Venezuelan Immigrants Survive on the Streets in Brazil



Many Venezuelans thought they were leaving a collapsing economy for a land of milk and honey just next door.

But most of those fleeing the turmoil in Venezuela by walking into Brazil at an Amazon border crossing have found themselves surviving on the streets and sleeping in tents, hammocks or on pieces of cardboard.

Their drama is part of a deepening regional humanitarian crisis set off by the exodus of tens of thousands of Venezuelans who are voting with their feet and abandoning their country, mainly into neighboring Colombia, and also Ecuador and Peru.

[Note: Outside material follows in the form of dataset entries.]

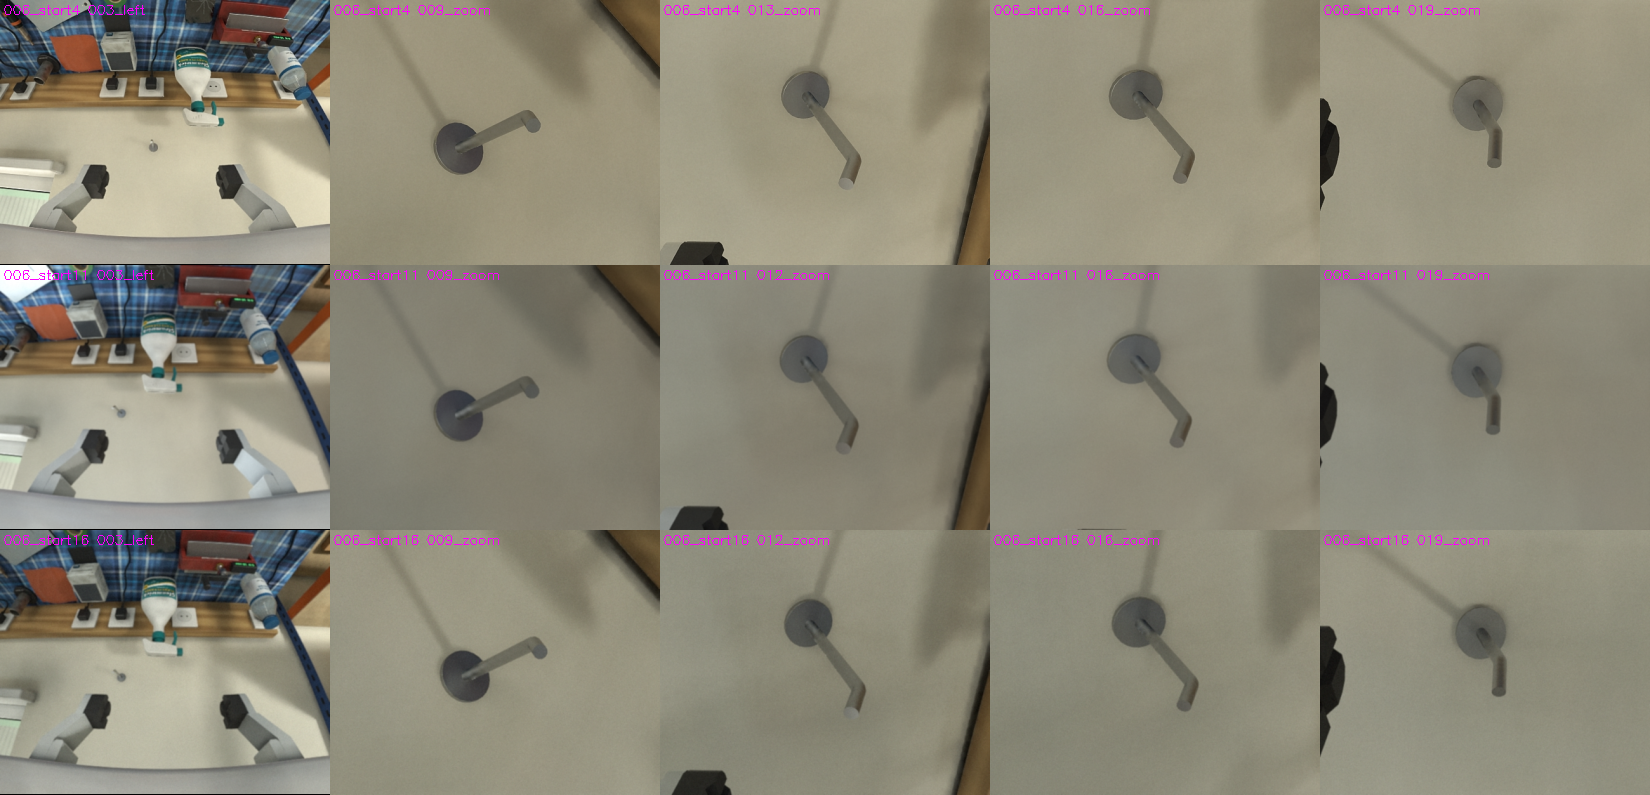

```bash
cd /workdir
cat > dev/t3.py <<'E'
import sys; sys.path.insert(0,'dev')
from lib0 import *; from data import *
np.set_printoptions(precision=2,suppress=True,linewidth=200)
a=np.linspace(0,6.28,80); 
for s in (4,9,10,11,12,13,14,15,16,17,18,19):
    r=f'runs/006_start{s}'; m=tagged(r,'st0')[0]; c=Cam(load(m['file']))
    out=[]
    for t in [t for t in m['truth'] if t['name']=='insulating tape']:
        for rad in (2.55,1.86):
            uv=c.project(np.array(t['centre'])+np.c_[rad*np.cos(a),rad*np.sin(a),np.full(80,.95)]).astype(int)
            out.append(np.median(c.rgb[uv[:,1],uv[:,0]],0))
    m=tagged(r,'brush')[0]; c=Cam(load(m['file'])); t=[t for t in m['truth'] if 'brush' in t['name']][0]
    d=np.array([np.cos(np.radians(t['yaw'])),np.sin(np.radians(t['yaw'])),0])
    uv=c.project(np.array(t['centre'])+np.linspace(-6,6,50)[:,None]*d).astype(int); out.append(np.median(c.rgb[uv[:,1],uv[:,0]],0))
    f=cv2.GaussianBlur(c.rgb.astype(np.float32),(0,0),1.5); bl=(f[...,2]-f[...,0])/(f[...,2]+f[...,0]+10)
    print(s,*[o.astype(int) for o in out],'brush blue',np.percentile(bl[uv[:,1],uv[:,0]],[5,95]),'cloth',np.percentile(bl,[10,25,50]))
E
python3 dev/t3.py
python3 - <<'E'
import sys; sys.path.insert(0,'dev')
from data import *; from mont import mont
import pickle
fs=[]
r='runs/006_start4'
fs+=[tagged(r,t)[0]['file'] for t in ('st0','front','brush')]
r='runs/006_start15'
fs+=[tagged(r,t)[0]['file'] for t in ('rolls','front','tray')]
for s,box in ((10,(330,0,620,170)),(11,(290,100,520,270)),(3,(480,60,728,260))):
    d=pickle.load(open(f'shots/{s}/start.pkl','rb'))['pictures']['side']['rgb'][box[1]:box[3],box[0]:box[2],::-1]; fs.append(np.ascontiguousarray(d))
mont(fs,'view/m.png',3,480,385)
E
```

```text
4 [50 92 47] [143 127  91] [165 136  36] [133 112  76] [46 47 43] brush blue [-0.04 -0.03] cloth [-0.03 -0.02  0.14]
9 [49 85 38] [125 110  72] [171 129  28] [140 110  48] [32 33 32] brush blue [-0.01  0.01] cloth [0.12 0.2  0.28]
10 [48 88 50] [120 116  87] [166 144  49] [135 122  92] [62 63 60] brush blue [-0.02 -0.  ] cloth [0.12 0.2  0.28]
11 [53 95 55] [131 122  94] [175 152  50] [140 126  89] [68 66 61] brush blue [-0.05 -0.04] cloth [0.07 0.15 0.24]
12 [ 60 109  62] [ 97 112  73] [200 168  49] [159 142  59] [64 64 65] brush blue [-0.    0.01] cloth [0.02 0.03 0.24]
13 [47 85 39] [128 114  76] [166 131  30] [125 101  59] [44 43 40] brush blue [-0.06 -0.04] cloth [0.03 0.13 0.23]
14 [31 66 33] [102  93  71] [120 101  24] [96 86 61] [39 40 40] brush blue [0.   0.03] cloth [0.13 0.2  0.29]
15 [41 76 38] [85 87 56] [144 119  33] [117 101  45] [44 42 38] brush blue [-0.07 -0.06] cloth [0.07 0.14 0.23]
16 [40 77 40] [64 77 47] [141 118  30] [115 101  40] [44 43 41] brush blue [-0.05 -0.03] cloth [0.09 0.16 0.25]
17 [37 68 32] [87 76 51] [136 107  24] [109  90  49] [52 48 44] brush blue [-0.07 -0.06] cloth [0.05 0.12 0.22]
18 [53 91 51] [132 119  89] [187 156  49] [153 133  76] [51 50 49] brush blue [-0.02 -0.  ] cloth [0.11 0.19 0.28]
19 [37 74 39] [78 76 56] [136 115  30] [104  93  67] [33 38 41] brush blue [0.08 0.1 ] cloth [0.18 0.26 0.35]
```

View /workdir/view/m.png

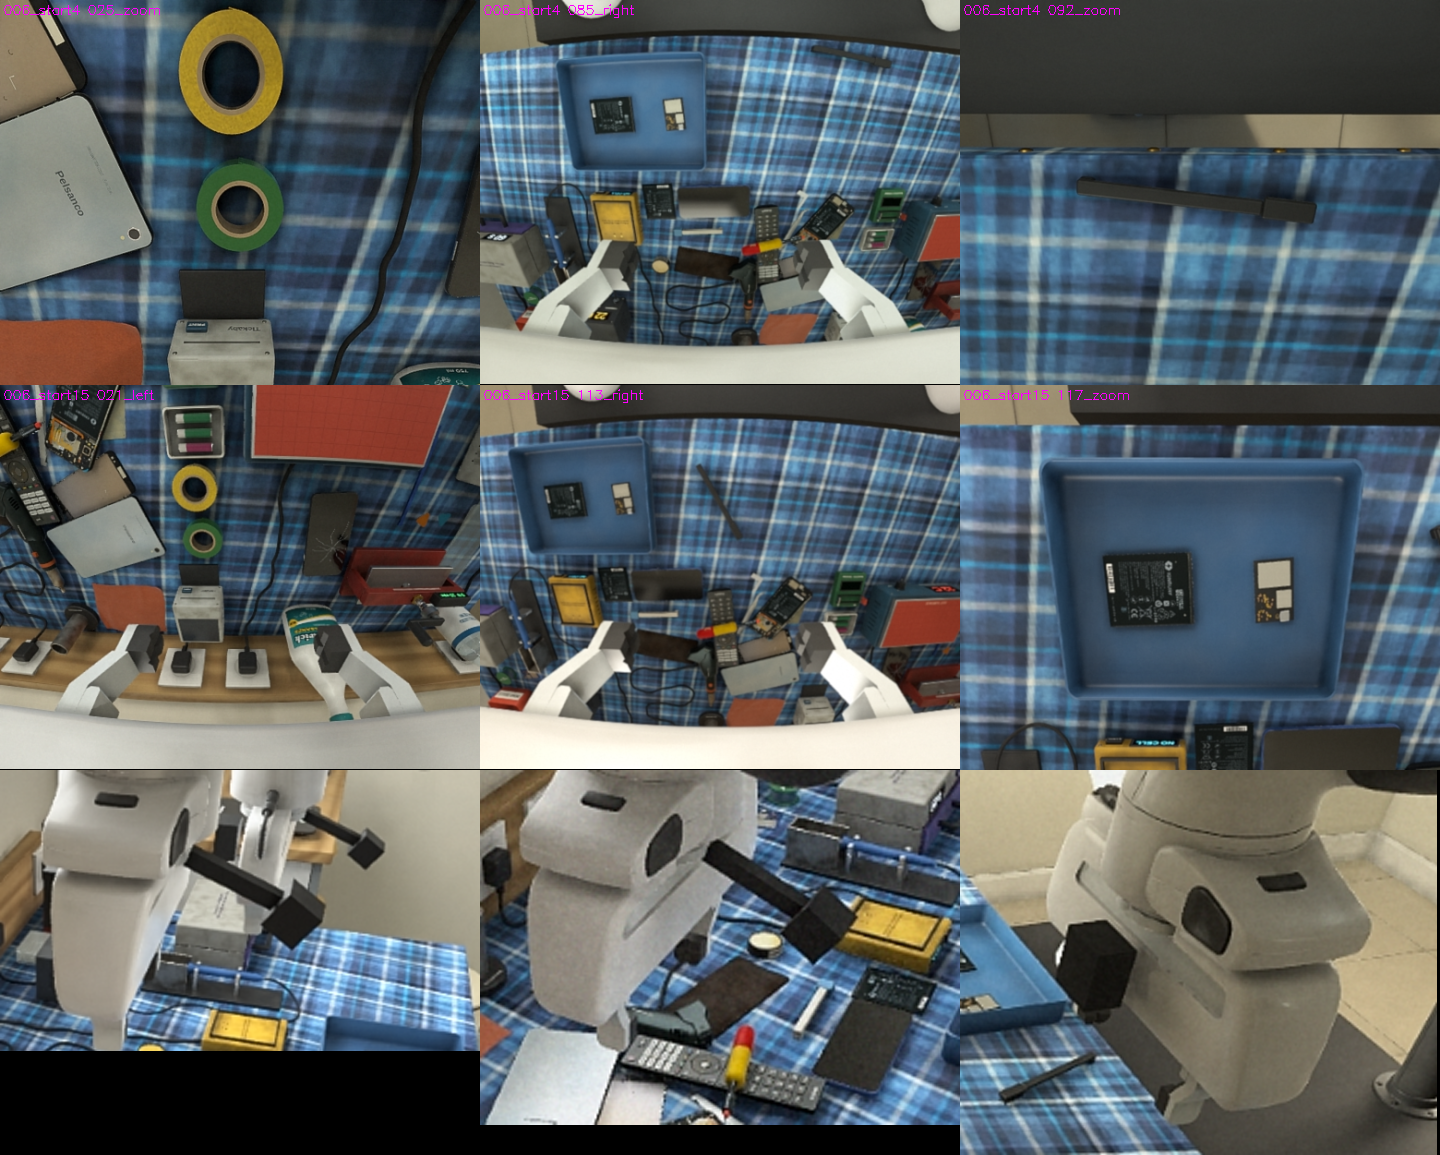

The city of Boa Vista, capital of the Brazilian border state of Roraima, has received 35,000 Venezuelan immigrants in the past two years, swelling its population by more than 10 percent.

Today, some 3,000 are homeless, according to the mayor’s office.

Near the city bus terminal, Venezuelans sleep on grassy highway medians and in shopping areas. Some are lucky enough to spend the night in tents handed out by refugee agencies.

Others hang hammocks outside car body shops and auto-parts distributors whose Brazilian owners allow them to spend the night under a covered area, as long as they are gone in the morning.

This generosity by local shop owners contrasts with an outbreak of xenophobic attacks on Aug. 18 against Venezuelan immigrants at the border town of Pacaraima, ignited after a Brazilian was allegedly robbed and stabbed by Venezuelans in his home.

“Some Brazilians treat us badly, but not all of them,” said Anyi Gomez, a pregnant 19-year-old who came to Brazil with her mother and survives by using a squeegee to clean car windshields for change at traffic lights.

The prenatal care she is getting at a public hospital in Brazil made it worth leaving Venezuela where her baby could have died for lack of food and medicine, she said.

On Tuesday, Brazilian President Michel Temer said the Armed Forces were being sent to Roraima for at least two weeks to help keep order and ensure the safety of immigrants. Temer blamed Venezuela’s authoritarian government for causing a regional crisis that requires a collective response.

Local churches provide meals or hand out bread and juice to the homeless Venezuelans.

“We have food, but no roof. And there is no work,” said Luis Daniel, from Caracas. “I came to get a job to take back things for my children who are going hungry in Venezuela. But all I have now is exhaustion from sleeping outdoors.”